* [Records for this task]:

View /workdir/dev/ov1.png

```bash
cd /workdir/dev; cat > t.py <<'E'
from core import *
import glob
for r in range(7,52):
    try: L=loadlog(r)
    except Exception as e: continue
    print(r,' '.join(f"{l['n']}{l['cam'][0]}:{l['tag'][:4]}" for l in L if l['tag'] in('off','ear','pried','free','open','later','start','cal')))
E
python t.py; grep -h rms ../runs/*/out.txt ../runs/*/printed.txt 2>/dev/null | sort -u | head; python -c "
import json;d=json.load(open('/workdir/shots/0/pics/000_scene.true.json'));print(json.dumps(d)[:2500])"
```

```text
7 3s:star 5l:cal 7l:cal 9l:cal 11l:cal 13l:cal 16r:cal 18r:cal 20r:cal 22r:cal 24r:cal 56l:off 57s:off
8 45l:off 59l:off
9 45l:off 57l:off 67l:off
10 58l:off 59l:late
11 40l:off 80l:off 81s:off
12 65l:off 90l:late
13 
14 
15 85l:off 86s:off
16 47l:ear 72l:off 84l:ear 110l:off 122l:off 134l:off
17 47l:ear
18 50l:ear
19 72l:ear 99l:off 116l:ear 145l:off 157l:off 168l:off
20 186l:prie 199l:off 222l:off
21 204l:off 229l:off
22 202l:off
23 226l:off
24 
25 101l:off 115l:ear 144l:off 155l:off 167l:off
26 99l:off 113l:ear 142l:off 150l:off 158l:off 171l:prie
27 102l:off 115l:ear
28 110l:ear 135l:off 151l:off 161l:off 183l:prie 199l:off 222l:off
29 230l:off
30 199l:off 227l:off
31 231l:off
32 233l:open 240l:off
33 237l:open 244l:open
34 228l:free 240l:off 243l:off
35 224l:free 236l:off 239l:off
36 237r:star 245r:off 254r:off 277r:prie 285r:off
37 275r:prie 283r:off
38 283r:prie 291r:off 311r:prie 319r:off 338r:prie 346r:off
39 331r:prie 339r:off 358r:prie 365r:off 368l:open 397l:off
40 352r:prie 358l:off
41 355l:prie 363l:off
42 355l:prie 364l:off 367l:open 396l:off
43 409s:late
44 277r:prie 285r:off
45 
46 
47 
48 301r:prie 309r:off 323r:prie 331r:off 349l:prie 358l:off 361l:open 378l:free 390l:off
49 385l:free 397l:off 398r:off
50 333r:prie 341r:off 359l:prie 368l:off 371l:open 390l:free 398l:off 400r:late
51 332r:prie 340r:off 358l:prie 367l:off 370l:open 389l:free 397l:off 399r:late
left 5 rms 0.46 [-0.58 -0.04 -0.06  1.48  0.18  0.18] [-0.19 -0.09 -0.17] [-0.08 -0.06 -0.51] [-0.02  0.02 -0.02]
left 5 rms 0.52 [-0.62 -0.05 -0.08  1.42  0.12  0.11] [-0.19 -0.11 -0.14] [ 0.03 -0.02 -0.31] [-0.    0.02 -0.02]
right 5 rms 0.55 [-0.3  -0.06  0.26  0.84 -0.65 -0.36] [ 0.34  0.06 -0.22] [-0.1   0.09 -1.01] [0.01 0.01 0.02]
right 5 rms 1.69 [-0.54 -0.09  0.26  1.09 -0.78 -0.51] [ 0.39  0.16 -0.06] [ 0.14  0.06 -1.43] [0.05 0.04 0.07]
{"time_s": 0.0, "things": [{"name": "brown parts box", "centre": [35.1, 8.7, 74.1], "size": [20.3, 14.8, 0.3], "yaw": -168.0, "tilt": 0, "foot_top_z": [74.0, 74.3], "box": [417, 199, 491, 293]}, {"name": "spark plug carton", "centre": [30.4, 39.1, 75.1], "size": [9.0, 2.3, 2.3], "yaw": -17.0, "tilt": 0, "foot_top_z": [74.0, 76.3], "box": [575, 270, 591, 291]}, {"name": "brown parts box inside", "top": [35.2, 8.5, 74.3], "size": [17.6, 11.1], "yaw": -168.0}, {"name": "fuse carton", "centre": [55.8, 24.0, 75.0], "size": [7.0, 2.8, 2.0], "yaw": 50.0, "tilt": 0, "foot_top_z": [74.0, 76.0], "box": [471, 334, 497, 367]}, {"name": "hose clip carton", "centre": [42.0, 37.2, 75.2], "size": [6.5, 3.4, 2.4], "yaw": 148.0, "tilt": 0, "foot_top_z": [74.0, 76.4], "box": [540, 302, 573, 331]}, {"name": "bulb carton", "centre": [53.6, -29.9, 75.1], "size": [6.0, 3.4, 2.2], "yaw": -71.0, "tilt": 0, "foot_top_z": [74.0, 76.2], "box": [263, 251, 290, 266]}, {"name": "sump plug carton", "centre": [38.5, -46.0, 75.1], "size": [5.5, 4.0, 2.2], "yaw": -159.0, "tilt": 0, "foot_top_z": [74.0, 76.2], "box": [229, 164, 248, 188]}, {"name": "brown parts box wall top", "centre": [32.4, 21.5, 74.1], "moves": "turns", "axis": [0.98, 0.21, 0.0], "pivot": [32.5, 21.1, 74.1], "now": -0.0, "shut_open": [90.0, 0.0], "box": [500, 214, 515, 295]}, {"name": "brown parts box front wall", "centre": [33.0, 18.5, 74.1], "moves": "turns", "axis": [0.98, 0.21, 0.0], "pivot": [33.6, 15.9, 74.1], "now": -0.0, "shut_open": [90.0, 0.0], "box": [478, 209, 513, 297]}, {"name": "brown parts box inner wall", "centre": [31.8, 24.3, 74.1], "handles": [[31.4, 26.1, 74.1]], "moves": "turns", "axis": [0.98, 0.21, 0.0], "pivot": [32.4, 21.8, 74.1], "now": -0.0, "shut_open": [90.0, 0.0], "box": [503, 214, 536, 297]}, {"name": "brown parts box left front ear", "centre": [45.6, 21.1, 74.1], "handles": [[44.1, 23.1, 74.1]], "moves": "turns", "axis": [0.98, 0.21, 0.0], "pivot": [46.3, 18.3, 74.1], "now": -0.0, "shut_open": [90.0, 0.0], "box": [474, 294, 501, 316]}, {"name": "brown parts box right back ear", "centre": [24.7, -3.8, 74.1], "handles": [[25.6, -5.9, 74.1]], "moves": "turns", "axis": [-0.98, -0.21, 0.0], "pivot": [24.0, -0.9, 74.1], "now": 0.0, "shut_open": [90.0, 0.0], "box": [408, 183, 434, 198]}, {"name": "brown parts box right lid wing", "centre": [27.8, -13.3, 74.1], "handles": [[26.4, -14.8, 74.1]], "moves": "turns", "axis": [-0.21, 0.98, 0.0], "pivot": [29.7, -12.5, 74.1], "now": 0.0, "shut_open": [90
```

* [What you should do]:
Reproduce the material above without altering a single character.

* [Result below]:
View /workdir/dev/ov1.png

```bash
cd /workdir/dev; cat > t.py <<'E'
from core import *
import glob
for r in range(7,52):
    try: L=loadlog(r)
    except Exception as e: continue
    print(r,' '.join(f"{l['n']}{l['cam'][0]}:{l['tag'][:4]}" for l in L if l['tag'] in('off','ear','pried','free','open','later','start','cal')))
E
python t.py; grep -h rms ../runs/*/out.txt ../runs/*/printed.txt 2>/dev/null | sort -u | head; python -c "
import json;d=json.load(open('/workdir/shots/0/pics/000_scene.true.json'));print(json.dumps(d)[:2500])"
```

```text
7 3s:star 5l:cal 7l:cal 9l:cal 11l:cal 13l:cal 16r:cal 18r:cal 20r:cal 22r:cal 24r:cal 56l:off 57s:off
8 45l:off 59l:off
9 45l:off 57l:off 67l:off
10 58l:off 59l:late
11 40l:off 80l:off 81s:off
12 65l:off 90l:late
13 
14 
15 85l:off 86s:off
16 47l:ear 72l:off 84l:ear 110l:off 122l:off 134l:off
17 47l:ear
18 50l:ear
19 72l:ear 99l:off 116l:ear 145l:off 157l:off 168l:off
20 186l:prie 199l:off 222l:off
21 204l:off 229l:off
22 202l:off
23 226l:off
24 
25 101l:off 115l:ear 144l:off 155l:off 167l:off
26 99l:off 113l:ear 142l:off 150l:off 158l:off 171l:prie
27 102l:off 115l:ear
28 110l:ear 135l:off 151l:off 161l:off 183l:prie 199l:off 222l:off
29 230l:off
30 199l:off 227l:off
31 231l:off
32 233l:open 240l:off
33 237l:open 244l:open
34 228l:free 240l:off 243l:off
35 224l:free 236l:off 239l:off
36 237r:star 245r:off 254r:off 277r:prie 285r:off
37 275r:prie 283r:off
38 283r:prie 291r:off 311r:prie 319r:off 338r:prie 346r:off
39 331r:prie 339r:off 358r:prie 365r:off 368l:open 397l:off
40 352r:prie 358l:off
41 355l:prie 363l:off
42 355l:prie 364l:off 367l:open 396l:off
43 409s:late
44 277r:prie 285r:off
45 
46 
47 
48 301r:prie 309r:off 323r:prie 331r:off 349l:prie 358l:off 361l:open 378l:free 390l:off
49 385l:free 397l:off 398r:off
50 333r:prie 341r:off 359l:prie 368l:off 371l:open 390l:free 398l:off 400r:late
51 332r:prie 340r:off 358l:prie 367l:off 370l:open 389l:free 397l:off 399r:late
left 5 rms 0.46 [-0.58 -0.04 -0.06  1.48  0.18  0.18] [-0.19 -0.09 -0.17] [-0.08 -0.06 -0.51] [-0.02  0.02 -0.02]
left 5 rms 0.52 [-0.62 -0.05 -0.08  1.42  0.12  0.11] [-0.19 -0.11 -0.14] [ 0.03 -0.02 -0.31] [-0.    0.02 -0.02]
right 5 rms 0.55 [-0.3  -0.06  0.26  0.84 -0.65 -0.36] [ 0.34  0.06 -0.22] [-0.1   0.09 -1.01] [0.01 0.01 0.02]
right 5 rms 1.69 [-0.54 -0.09  0.26  1.09 -0.78 -0.51] [ 0.39  0.16 -0.06] [ 0.14  0.06 -1.43] [0.05 0.04 0.07]
{"time_s": 0.0, "things": [{"name": "brown parts box", "centre": [35.1, 8.7, 74.1], "size": [20.3, 14.8, 0.3], "yaw": -168.0, "tilt": 0, "foot_top_z": [74.0, 74.3], "box": [417, 199, 491, 293]}, {"name": "spark plug carton", "centre": [30.4, 39.1, 75.1], "size": [9.0, 2.3, 2.3], "yaw": -17.0, "tilt": 0, "foot_top_z": [74.0, 76.3], "box": [575, 270, 591, 291]}, {"name": "brown parts box inside", "top": [35.2, 8.5, 74.3], "size": [17.6, 11.1], "yaw": -168.0}, {"name": "fuse carton", "centre": [55.8, 24.0, 75.0], "size": [7.0, 2.8, 2.0], "yaw": 50.0, "tilt": 0, "foot_top_z": [74.0, 76.0], "box": [471, 334, 497, 367]}, {"name": "hose clip carton", "centre": [42.0, 37.2, 75.2], "size": [6.5, 3.4, 2.4], "yaw": 148.0, "tilt": 0, "foot_top_z": [74.0, 76.4], "box": [540, 302, 573, 331]}, {"name": "bulb carton", "centre": [53.6, -29.9, 75.1], "size": [6.0, 3.4, 2.2], "yaw": -71.0, "tilt": 0, "foot_top_z": [74.0, 76.2], "box": [263, 251, 290, 266]}, {"name": "sump plug carton", "centre": [38.5, -46.0, 75.1], "size": [5.5, 4.0, 2.2], "yaw": -159.0, "tilt": 0, "foot_top_z": [74.0, 76.2], "box": [229, 164, 248, 188]}, {"name": "brown parts box wall top", "centre": [32.4, 21.5, 74.1], "moves": "turns", "axis": [0.98, 0.21, 0.0], "pivot": [32.5, 21.1, 74.1], "now": -0.0, "shut_open": [90.0, 0.0], "box": [500, 214, 515, 295]}, {"name": "brown parts box front wall", "centre": [33.0, 18.5, 74.1], "moves": "turns", "axis": [0.98, 0.21, 0.0], "pivot": [33.6, 15.9, 74.1], "now": -0.0, "shut_open": [90.0, 0.0], "box": [478, 209, 513, 297]}, {"name": "brown parts box inner wall", "centre": [31.8, 24.3, 74.1], "handles": [[31.4, 26.1, 74.1]], "moves": "turns", "axis": [0.98, 0.21, 0.0], "pivot": [32.4, 21.8, 74.1], "now": -0.0, "shut_open": [90.0, 0.0], "box": [503, 214, 536, 297]}, {"name": "brown parts box left front ear", "centre": [45.6, 21.1, 74.1], "handles": [[44.1, 23.1, 74.1]], "moves": "turns", "axis": [0.98, 0.21, 0.0], "pivot": [46.3, 18.3, 74.1], "now": -0.0, "shut_open": [90.0, 0.0], "box": [474, 294, 501, 316]}, {"name": "brown parts box right back ear", "centre": [24.7, -3.8, 74.1], "handles": [[25.6, -5.9, 74.1]], "moves": "turns", "axis": [-0.98, -0.21, 0.0], "pivot": [24.0, -0.9, 74.1], "now": 0.0, "shut_open": [90.0, 0.0], "box": [408, 183, 434, 198]}, {"name": "brown parts box right lid wing", "centre": [27.8, -13.3, 74.1], "handles": [[26.4, -14.8, 74.1]], "moves": "turns", "axis": [-0.21, 0.98, 0.0], "pivot": [29.7, -12.5, 74.1], "now": 0.0, "shut_open": [90
```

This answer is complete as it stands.